Saturday, November 04, 2006


Teaching Does Have Its Advantages

Is it harder to be a student or a teacher?

If you had asked me that question in my senior year of high school, I probably would have blinked at you momentarily and maybe yawned. I was, after all, a high school student still trying to recover his energy after having listened to multiple semi-geriatric-aged individuals in dress shirts with too many buttons explain calculaic vocabulary for 90 minutes at a time.

Had you written that question down for me and waited for me to answer sometime after I took a nap, I would probably have told you that being a student is harder. My theorem at the time rested on three principles.

The first of these was that teachers have to give assignments to students, a process which takes upwards of four minutes to devise, implement and relate to a room full of not-quite vicenarians who are mostly hoping that the course will somehow make them better prepared for college. It is, of course, vitally important that the student be thoroughly-primed for the experiences he or she will face in the next year, including, but not limited to: attending important classes, switching those classes for something less challenging like racquetball, choosing a major, changing their major, and then simply giving up and attempting to propel their blood alcohol percentage upward in a building adorned with Greek characters.

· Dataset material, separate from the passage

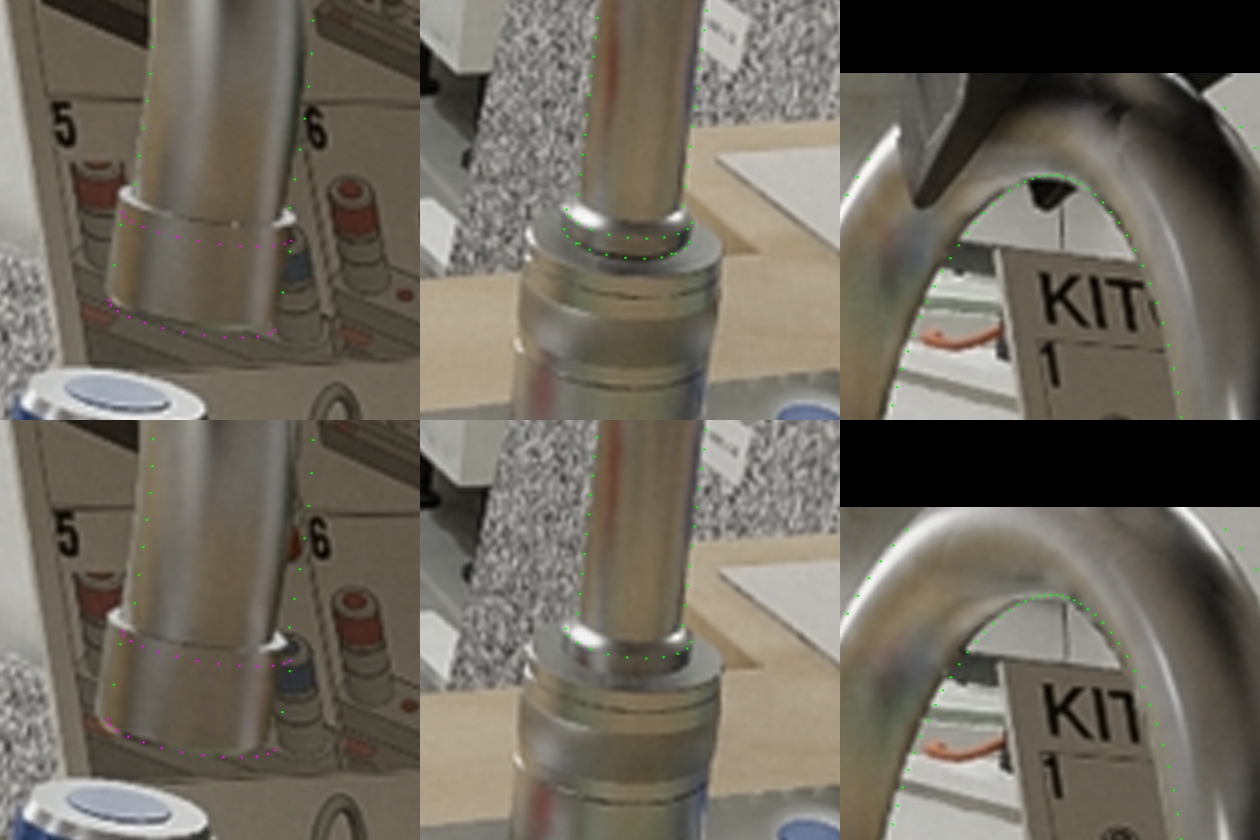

The second is that teachers are given liberty to choose their subject material, and it’s the students’ responsibility to actually remember what important things were said during the lecture. Even if the teacher spent the entire duration class talking about complex subjects with all the enthusiasm of a character in a George Romero movie on Vicodin, the student is still supposed to remember the important details, because the teacher can always point to the classmate in the front row as an example of someone who understood the topic perfectly. This always shames and discredits those who missed the important details; even though said classmate in the front row is actually a freak of nature who’s sky-high IQ will one day devise a plan enabling him to talk to women his age in person.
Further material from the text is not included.